Millions of credit-card holders are in for some bad news in the weeks ahead.

Just as Christmas bills are arriving, many people with variable-rate credit cards will be facing higher financing fees.In a lagged response to the interest-rate increase engineered by the Federal Reserve Board in November, many January statements will come with rates that are three-quarters of a percentage point higher than on the December bills.

Moreover, many low-ball "teaser rates" rolled out in 1994 to attract new customers will expire during the next few months.

The pain will be worse for people whose teaser rates expire just as rates ratchet up in response to the Fed's action.

"It's sort of a double whammy," says Robert McKinley, president of RAM Research Corp., a Frederick, Md., firm that tracks the bank-card industry. The higher rates will apply both to new purchases and existing balances.

For example, people who signed up for Citibank's Choice Master-Card and Visa in late 1993 at a teaser rate of 6.9 percent will soon be paying rates in the neighborhood of 17.9 percent.

As recently as 1991, nearly two-thirds of bank credit cards had fixed interest rates. But that changed significantly as the low interest rates that fed the home-mortgage-refinancing boom in the early years of the decade bred interest-sensitive consumers.

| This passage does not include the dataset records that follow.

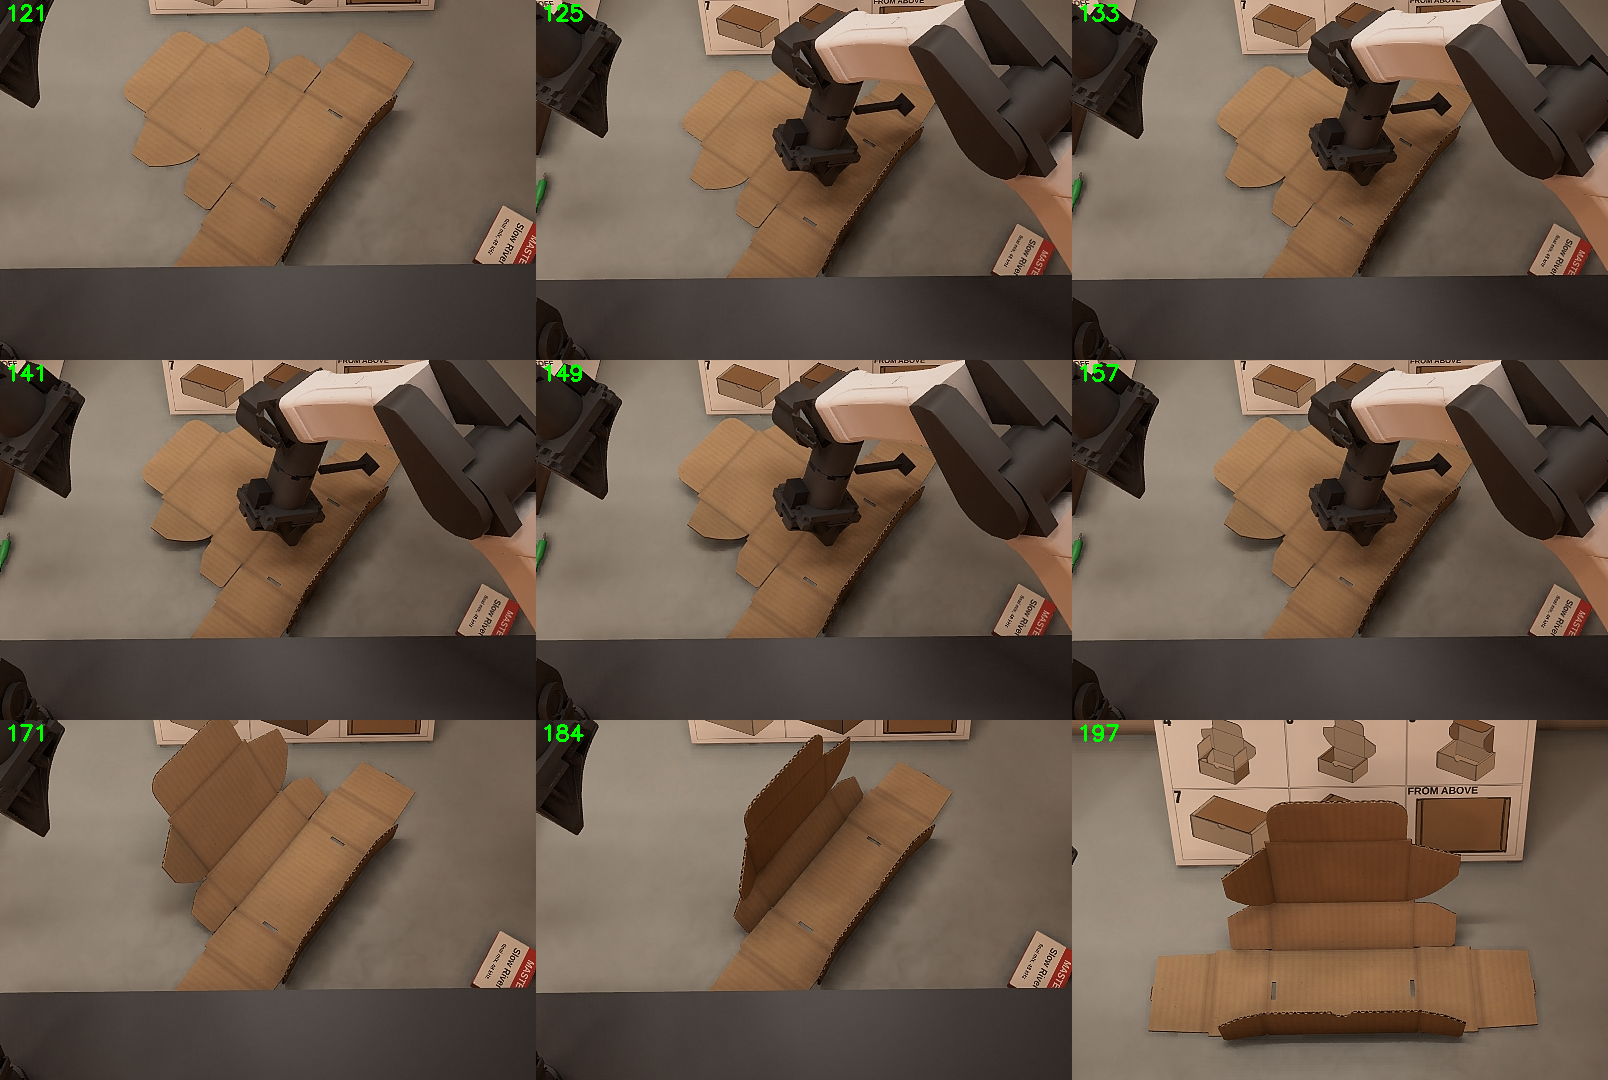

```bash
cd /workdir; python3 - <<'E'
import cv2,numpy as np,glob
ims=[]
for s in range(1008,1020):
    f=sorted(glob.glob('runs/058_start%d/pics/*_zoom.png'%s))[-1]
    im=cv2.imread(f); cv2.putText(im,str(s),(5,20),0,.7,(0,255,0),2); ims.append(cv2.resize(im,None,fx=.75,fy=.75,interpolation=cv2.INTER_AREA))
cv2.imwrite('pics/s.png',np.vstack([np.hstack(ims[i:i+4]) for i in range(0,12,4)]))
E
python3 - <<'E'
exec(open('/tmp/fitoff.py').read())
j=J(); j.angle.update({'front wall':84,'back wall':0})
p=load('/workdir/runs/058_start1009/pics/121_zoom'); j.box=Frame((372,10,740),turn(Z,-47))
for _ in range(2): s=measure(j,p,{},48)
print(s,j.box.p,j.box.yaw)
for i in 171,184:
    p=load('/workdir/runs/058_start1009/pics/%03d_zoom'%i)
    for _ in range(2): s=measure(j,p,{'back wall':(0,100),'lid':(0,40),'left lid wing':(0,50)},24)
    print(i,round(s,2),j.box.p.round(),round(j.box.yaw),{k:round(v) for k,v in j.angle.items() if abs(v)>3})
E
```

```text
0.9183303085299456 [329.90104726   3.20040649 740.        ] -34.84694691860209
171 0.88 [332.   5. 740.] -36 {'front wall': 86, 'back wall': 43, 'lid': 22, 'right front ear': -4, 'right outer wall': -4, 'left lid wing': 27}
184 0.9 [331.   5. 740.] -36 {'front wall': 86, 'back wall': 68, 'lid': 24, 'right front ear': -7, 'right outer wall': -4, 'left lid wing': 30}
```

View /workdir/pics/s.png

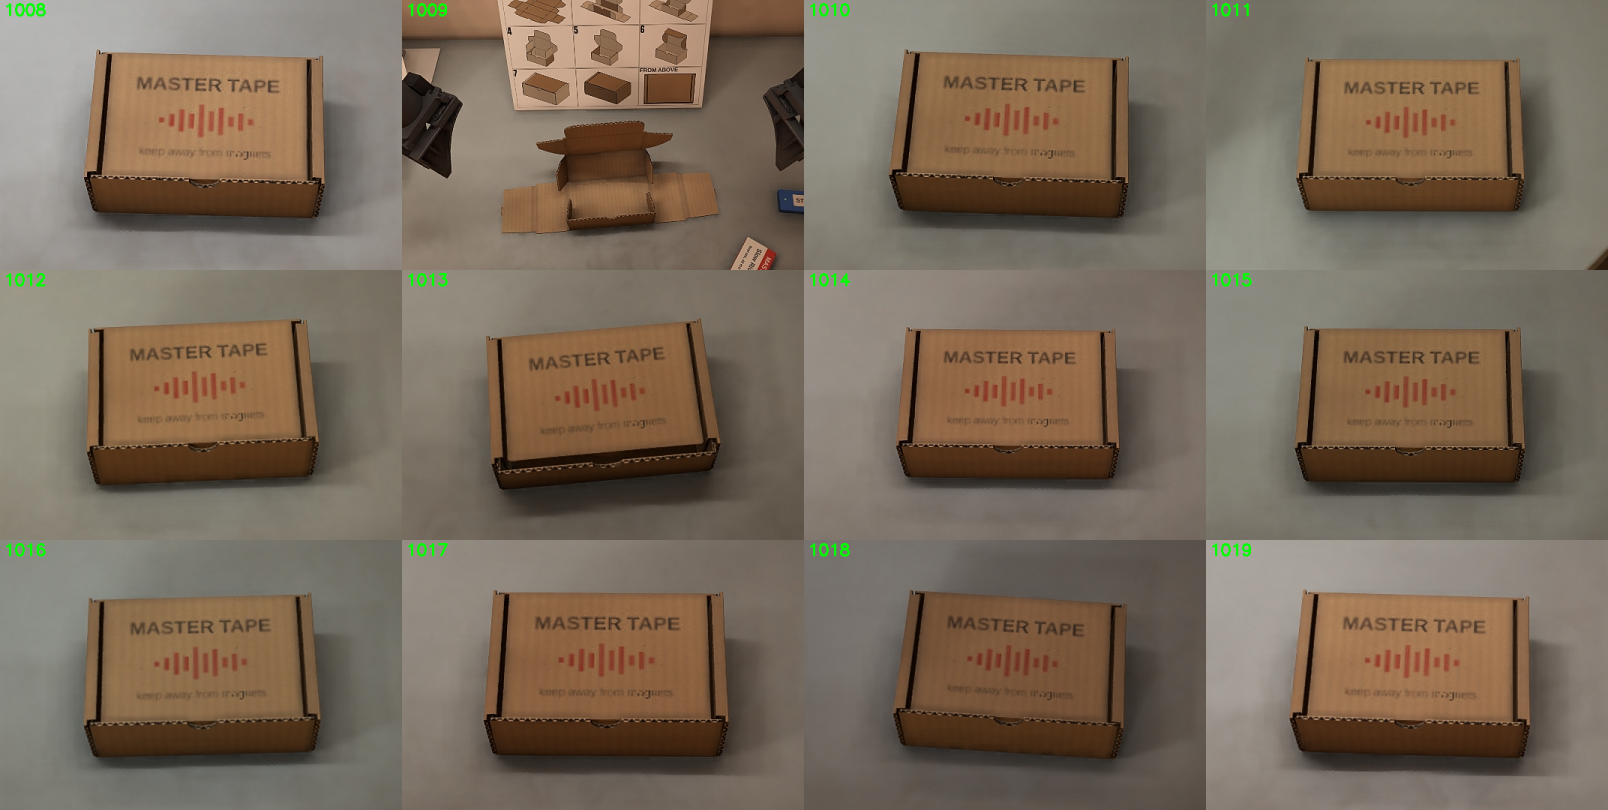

At the same time, banks, long the kings of the credit-card market, faced new competition from such players as General Motors Corp., General Electric Co. and AT&T Corp. Legislators in Washington and many states added to the pressure by threatening to cap rates on credit cards, which then were running over 19 percent. As a result, banks slashed rates but made them variable to ensure a healthy profit.

The new variable-rate cards won customers in droves. In some cases, consumers didn't even realize their cards had switched from fixed rates to variable ones. The low rates of the early 1990s "lulled some consumers into spending more," McKinley said.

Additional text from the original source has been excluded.